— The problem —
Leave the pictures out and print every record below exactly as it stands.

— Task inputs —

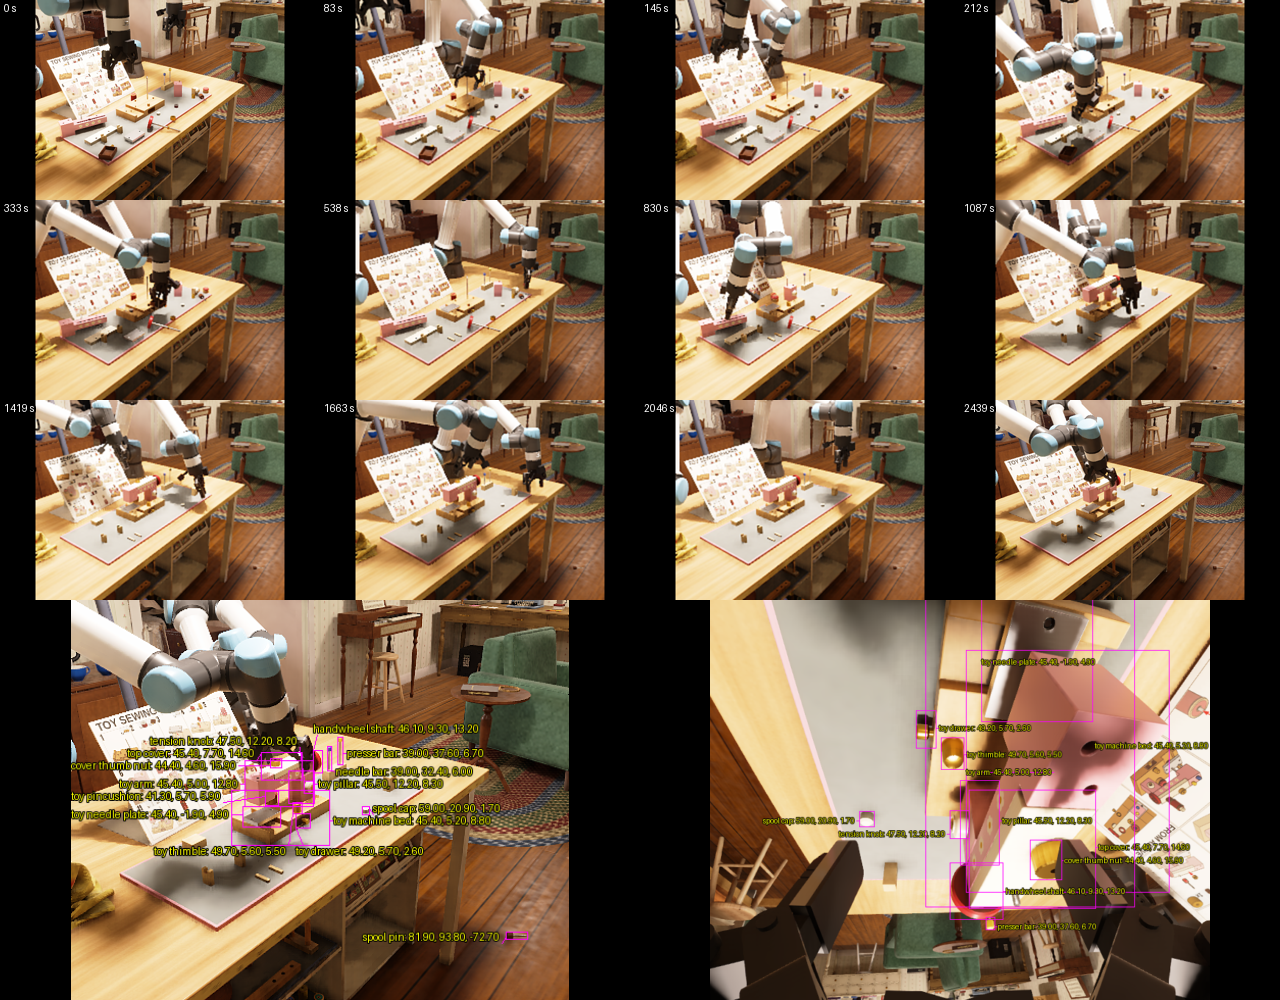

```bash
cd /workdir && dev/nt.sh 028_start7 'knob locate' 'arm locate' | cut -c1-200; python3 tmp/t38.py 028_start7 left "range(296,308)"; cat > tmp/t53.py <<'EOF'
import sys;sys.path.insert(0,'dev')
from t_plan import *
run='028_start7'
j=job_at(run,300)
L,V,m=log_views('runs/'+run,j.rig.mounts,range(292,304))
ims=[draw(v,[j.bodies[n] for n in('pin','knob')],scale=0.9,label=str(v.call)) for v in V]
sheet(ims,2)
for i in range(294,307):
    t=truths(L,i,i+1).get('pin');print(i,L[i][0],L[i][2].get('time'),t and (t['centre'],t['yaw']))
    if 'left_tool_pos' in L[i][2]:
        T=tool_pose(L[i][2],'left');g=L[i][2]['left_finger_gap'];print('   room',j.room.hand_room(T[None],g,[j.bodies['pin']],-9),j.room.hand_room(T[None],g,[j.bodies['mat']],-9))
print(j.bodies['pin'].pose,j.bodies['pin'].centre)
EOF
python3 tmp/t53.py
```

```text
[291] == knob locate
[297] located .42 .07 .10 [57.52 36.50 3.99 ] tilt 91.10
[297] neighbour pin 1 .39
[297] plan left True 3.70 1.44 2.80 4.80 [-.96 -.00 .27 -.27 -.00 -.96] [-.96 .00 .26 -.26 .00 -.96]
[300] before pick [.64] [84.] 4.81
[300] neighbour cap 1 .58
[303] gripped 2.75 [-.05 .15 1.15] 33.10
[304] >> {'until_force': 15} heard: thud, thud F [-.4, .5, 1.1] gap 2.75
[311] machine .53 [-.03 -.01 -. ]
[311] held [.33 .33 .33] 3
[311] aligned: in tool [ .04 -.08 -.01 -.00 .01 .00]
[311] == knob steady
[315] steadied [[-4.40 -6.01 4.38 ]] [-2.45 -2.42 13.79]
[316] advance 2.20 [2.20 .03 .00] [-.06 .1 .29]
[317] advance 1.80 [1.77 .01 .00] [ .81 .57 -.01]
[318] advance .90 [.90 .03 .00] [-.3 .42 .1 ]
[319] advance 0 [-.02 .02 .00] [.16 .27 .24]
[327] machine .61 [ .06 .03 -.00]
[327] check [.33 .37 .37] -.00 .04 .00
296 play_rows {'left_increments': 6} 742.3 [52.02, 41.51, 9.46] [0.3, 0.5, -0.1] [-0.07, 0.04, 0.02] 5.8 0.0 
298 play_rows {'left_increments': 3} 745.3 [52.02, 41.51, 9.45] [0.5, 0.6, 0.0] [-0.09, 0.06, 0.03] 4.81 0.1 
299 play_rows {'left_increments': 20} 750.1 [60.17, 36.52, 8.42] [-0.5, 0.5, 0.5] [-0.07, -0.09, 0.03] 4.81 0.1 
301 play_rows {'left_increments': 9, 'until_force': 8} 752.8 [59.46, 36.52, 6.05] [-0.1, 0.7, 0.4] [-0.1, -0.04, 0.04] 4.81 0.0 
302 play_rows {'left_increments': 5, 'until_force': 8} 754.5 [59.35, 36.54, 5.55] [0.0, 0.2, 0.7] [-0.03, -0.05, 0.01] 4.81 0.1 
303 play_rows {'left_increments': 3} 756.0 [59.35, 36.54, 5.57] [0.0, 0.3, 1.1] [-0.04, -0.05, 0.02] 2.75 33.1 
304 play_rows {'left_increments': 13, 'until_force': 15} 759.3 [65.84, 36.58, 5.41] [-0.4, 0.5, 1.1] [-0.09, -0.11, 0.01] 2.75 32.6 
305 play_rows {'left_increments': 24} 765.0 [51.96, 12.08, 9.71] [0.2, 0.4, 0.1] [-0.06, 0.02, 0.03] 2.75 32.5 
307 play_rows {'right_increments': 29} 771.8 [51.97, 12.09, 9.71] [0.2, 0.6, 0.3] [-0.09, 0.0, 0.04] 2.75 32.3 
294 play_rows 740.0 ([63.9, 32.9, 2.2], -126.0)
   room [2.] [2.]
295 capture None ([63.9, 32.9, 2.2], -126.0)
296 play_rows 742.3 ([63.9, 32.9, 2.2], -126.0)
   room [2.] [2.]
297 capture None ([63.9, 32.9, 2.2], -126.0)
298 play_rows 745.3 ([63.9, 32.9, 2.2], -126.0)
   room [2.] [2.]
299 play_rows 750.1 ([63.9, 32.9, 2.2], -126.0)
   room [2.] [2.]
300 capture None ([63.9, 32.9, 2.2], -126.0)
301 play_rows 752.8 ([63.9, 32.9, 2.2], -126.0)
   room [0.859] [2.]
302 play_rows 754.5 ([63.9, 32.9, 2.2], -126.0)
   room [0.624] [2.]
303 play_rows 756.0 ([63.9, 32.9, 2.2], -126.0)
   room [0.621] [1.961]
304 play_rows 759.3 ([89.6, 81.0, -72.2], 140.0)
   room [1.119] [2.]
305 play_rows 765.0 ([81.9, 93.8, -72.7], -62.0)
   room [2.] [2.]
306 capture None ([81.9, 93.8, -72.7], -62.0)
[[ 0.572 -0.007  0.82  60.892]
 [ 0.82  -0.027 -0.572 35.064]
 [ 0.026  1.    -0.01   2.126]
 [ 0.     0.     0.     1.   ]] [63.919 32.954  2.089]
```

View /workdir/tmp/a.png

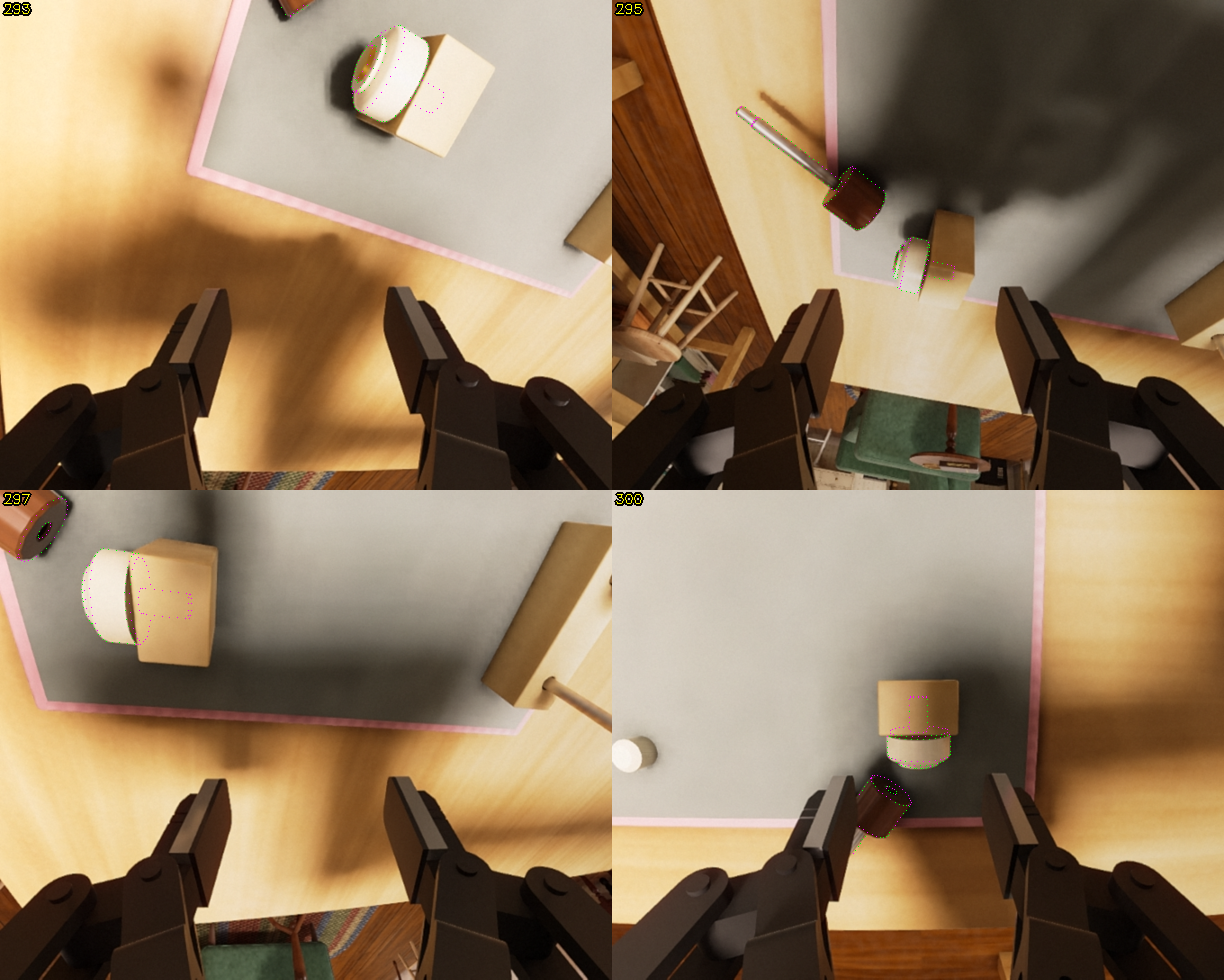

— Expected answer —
```bash
cd /workdir && dev/nt.sh 028_start7 'knob locate' 'arm locate' | cut -c1-200; python3 tmp/t38.py 028_start7 left "range(296,308)"; cat > tmp/t53.py <<'EOF'
import sys;sys.path.insert(0,'dev')
from t_plan import *
run='028_start7'
j=job_at(run,300)
L,V,m=log_views('runs/'+run,j.rig.mounts,range(292,304))
ims=[draw(v,[j.bodies[n] for n in('pin','knob')],scale=0.9,label=str(v.call)) for v in V]
sheet(ims,2)
for i in range(294,307):
    t=truths(L,i,i+1).get('pin');print(i,L[i][0],L[i][2].get('time'),t and (t['centre'],t['yaw']))
    if 'left_tool_pos' in L[i][2]:
        T=tool_pose(L[i][2],'left');g=L[i][2]['left_finger_gap'];print('   room',j.room.hand_room(T[None],g,[j.bodies['pin']],-9),j.room.hand_room(T[None],g,[j.bodies['mat']],-9))
print(j.bodies['pin'].pose,j.bodies['pin'].centre)
EOF
python3 tmp/t53.py
```

```text
[291] == knob locate
[297] located .42 .07 .10 [57.52 36.50 3.99 ] tilt 91.10
[297] neighbour pin 1 .39
[297] plan left True 3.70 1.44 2.80 4.80 [-.96 -.00 .27 -.27 -.00 -.96] [-.96 .00 .26 -.26 .00 -.96]
[300] before pick [.64] [84.] 4.81
[300] neighbour cap 1 .58
[303] gripped 2.75 [-.05 .15 1.15] 33.10
[304] >> {'until_force': 15} heard: thud, thud F [-.4, .5, 1.1] gap 2.75
[311] machine .53 [-.03 -.01 -. ]
[311] held [.33 .33 .33] 3
[311] aligned: in tool [ .04 -.08 -.01 -.00 .01 .00]
[311] == knob steady
[315] steadied [[-4.40 -6.01 4.38 ]] [-2.45 -2.42 13.79]
[316] advance 2.20 [2.20 .03 .00] [-.06 .1 .29]
[317] advance 1.80 [1.77 .01 .00] [ .81 .57 -.01]
[318] advance .90 [.90 .03 .00] [-.3 .42 .1 ]
[319] advance 0 [-.02 .02 .00] [.16 .27 .24]
[327] machine .61 [ .06 .03 -.00]
[327] check [.33 .37 .37] -.00 .04 .00
296 play_rows {'left_increments': 6} 742.3 [52.02, 41.51, 9.46] [0.3, 0.5, -0.1] [-0.07, 0.04, 0.02] 5.8 0.0 
298 play_rows {'left_increments': 3} 745.3 [52.02, 41.51, 9.45] [0.5, 0.6, 0.0] [-0.09, 0.06, 0.03] 4.81 0.1 
299 play_rows {'left_increments': 20} 750.1 [60.17, 36.52, 8.42] [-0.5, 0.5, 0.5] [-0.07, -0.09, 0.03] 4.81 0.1 
301 play_rows {'left_increments': 9, 'until_force': 8} 752.8 [59.46, 36.52, 6.05] [-0.1, 0.7, 0.4] [-0.1, -0.04, 0.04] 4.81 0.0 
302 play_rows {'left_increments': 5, 'until_force': 8} 754.5 [59.35, 36.54, 5.55] [0.0, 0.2, 0.7] [-0.03, -0.05, 0.01] 4.81 0.1 
303 play_rows {'left_increments': 3} 756.0 [59.35, 36.54, 5.57] [0.0, 0.3, 1.1] [-0.04, -0.05, 0.02] 2.75 33.1 
304 play_rows {'left_increments': 13, 'until_force': 15} 759.3 [65.84, 36.58, 5.41] [-0.4, 0.5, 1.1] [-0.09, -0.11, 0.01] 2.75 32.6 
305 play_rows {'left_increments': 24} 765.0 [51.96, 12.08, 9.71] [0.2, 0.4, 0.1] [-0.06, 0.02, 0.03] 2.75 32.5 
307 play_rows {'right_increments': 29} 771.8 [51.97, 12.09, 9.71] [0.2, 0.6, 0.3] [-0.09, 0.0, 0.04] 2.75 32.3 
294 play_rows 740.0 ([63.9, 32.9, 2.2], -126.0)
   room [2.] [2.]
295 capture None ([63.9, 32.9, 2.2], -126.0)
296 play_rows 742.3 ([63.9, 32.9, 2.2], -126.0)
   room [2.] [2.]
297 capture None ([63.9, 32.9, 2.2], -126.0)
298 play_rows 745.3 ([63.9, 32.9, 2.2], -126.0)
   room [2.] [2.]
299 play_rows 750.1 ([63.9, 32.9, 2.2], -126.0)
   room [2.] [2.]
300 capture None ([63.9, 32.9, 2.2], -126.0)
301 play_rows 752.8 ([63.9, 32.9, 2.2], -126.0)
   room [0.859] [2.]
302 play_rows 754.5 ([63.9, 32.9, 2.2], -126.0)
   room [0.624] [2.]
303 play_rows 756.0 ([63.9, 32.9, 2.2], -126.0)
   room [0.621] [1.961]
304 play_rows 759.3 ([89.6, 81.0, -72.2], 140.0)
   room [1.119] [2.]
305 play_rows 765.0 ([81.9, 93.8, -72.7], -62.0)
   room [2.] [2.]
306 capture None ([81.9, 93.8, -72.7], -62.0)
[[ 0.572 -0.007  0.82  60.892]
 [ 0.82  -0.027 -0.572 35.064]
 [ 0.026  1.    -0.01   2.126]
 [ 0.     0.     0.     1.   ]] [63.919 32.954  2.089]
```

View /workdir/tmp/a.png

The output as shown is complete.